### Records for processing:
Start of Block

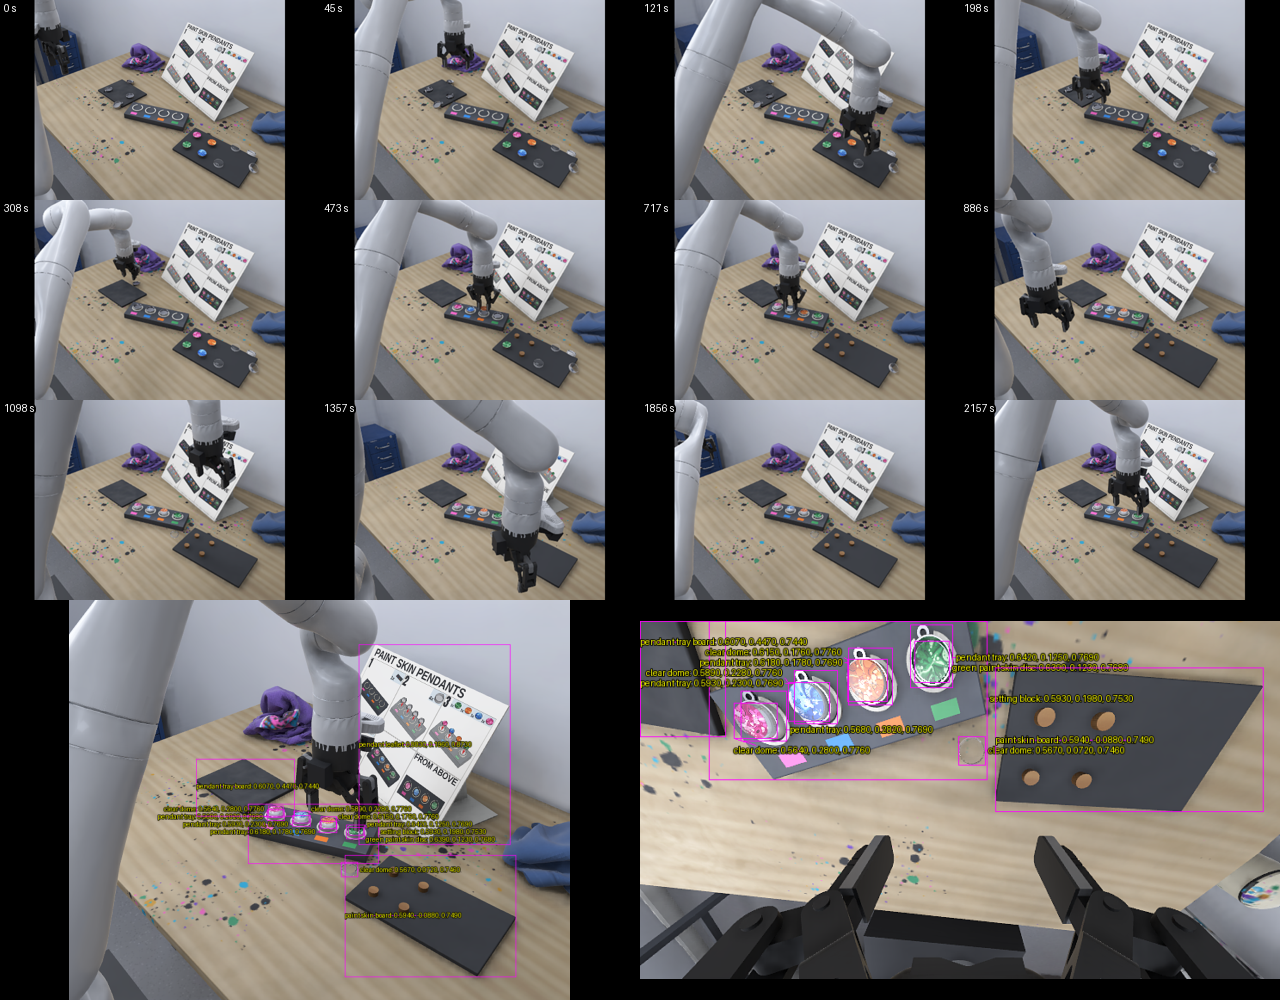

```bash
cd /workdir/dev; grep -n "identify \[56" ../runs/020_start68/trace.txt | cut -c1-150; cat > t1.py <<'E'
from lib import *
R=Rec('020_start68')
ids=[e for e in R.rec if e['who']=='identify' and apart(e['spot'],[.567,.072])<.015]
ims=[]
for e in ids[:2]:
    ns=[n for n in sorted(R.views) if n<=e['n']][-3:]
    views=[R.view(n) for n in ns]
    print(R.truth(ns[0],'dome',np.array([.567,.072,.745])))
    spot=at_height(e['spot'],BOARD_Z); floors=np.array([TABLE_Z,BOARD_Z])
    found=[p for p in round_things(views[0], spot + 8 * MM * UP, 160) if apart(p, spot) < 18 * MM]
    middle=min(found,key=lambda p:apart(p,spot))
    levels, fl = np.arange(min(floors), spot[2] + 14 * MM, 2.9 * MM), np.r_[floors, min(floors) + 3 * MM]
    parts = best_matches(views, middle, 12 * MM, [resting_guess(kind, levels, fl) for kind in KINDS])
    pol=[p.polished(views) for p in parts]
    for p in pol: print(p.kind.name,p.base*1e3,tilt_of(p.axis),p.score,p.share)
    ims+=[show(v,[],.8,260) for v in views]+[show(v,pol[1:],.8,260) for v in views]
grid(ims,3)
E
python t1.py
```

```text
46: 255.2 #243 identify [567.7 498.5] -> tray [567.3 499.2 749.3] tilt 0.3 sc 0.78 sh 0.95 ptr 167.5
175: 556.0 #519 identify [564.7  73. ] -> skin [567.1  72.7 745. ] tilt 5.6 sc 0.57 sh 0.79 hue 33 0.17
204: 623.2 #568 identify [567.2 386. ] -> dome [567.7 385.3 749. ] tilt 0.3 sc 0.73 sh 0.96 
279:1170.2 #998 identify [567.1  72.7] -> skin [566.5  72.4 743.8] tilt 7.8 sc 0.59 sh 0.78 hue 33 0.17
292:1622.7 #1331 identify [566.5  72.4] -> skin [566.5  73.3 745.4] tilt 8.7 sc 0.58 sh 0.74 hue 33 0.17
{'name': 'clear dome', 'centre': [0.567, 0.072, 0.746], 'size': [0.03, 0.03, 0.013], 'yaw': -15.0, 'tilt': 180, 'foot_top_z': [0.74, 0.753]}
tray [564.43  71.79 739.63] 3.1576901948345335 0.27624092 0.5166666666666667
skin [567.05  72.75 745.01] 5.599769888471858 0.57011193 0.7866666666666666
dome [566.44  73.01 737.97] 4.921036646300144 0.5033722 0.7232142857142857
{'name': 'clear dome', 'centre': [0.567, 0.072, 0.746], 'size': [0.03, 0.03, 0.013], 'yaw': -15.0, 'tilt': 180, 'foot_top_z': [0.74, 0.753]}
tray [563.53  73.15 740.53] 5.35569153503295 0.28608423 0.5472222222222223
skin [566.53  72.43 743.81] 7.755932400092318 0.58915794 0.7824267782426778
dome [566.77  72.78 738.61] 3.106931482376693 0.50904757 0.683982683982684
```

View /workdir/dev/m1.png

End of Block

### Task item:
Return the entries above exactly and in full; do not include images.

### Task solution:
```bash
cd /workdir/dev; grep -n "identify \[56" ../runs/020_start68/trace.txt | cut -c1-150; cat > t1.py <<'E'
from lib import *
R=Rec('020_start68')
ids=[e for e in R.rec if e['who']=='identify' and apart(e['spot'],[.567,.072])<.015]
ims=[]
for e in ids[:2]:
    ns=[n for n in sorted(R.views) if n<=e['n']][-3:]
    views=[R.view(n) for n in ns]
    print(R.truth(ns[0],'dome',np.array([.567,.072,.745])))
    spot=at_height(e['spot'],BOARD_Z); floors=np.array([TABLE_Z,BOARD_Z])
    found=[p for p in round_things(views[0], spot + 8 * MM * UP, 160) if apart(p, spot) < 18 * MM]
    middle=min(found,key=lambda p:apart(p,spot))
    levels, fl = np.arange(min(floors), spot[2] + 14 * MM, 2.9 * MM), np.r_[floors, min(floors) + 3 * MM]
    parts = best_matches(views, middle, 12 * MM, [resting_guess(kind, levels, fl) for kind in KINDS])
    pol=[p.polished(views) for p in parts]
    for p in pol: print(p.kind.name,p.base*1e3,tilt_of(p.axis),p.score,p.share)
    ims+=[show(v,[],.8,260) for v in views]+[show(v,pol[1:],.8,260) for v in views]
grid(ims,3)
E
python t1.py
```

```text
46: 255.2 #243 identify [567.7 498.5] -> tray [567.3 499.2 749.3] tilt 0.3 sc 0.78 sh 0.95 ptr 167.5
175: 556.0 #519 identify [564.7  73. ] -> skin [567.1  72.7 745. ] tilt 5.6 sc 0.57 sh 0.79 hue 33 0.17
204: 623.2 #568 identify [567.2 386. ] -> dome [567.7 385.3 749. ] tilt 0.3 sc 0.73 sh 0.96 
279:1170.2 #998 identify [567.1  72.7] -> skin [566.5  72.4 743.8] tilt 7.8 sc 0.59 sh 0.78 hue 33 0.17
292:1622.7 #1331 identify [566.5  72.4] -> skin [566.5  73.3 745.4] tilt 8.7 sc 0.58 sh 0.74 hue 33 0.17
{'name': 'clear dome', 'centre': [0.567, 0.072, 0.746], 'size': [0.03, 0.03, 0.013], 'yaw': -15.0, 'tilt': 180, 'foot_top_z': [0.74, 0.753]}
tray [564.43  71.79 739.63] 3.1576901948345335 0.27624092 0.5166666666666667
skin [567.05  72.75 745.01] 5.599769888471858 0.57011193 0.7866666666666666
dome [566.44  73.01 737.97] 4.921036646300144 0.5033722 0.7232142857142857
{'name': 'clear dome', 'centre': [0.567, 0.072, 0.746], 'size': [0.03, 0.03, 0.013], 'yaw': -15.0, 'tilt': 180, 'foot_top_z': [0.74, 0.753]}
tray [563.53  73.15 740.53] 5.35569153503295 0.28608423 0.5472222222222223
skin [566.53  72.43 743.81] 7.755932400092318 0.58915794 0.7824267782426778
dome [566.77  72.78 738.61] 3.106931482376693 0.50904757 0.683982683982684
```

View /workdir/dev/m1.png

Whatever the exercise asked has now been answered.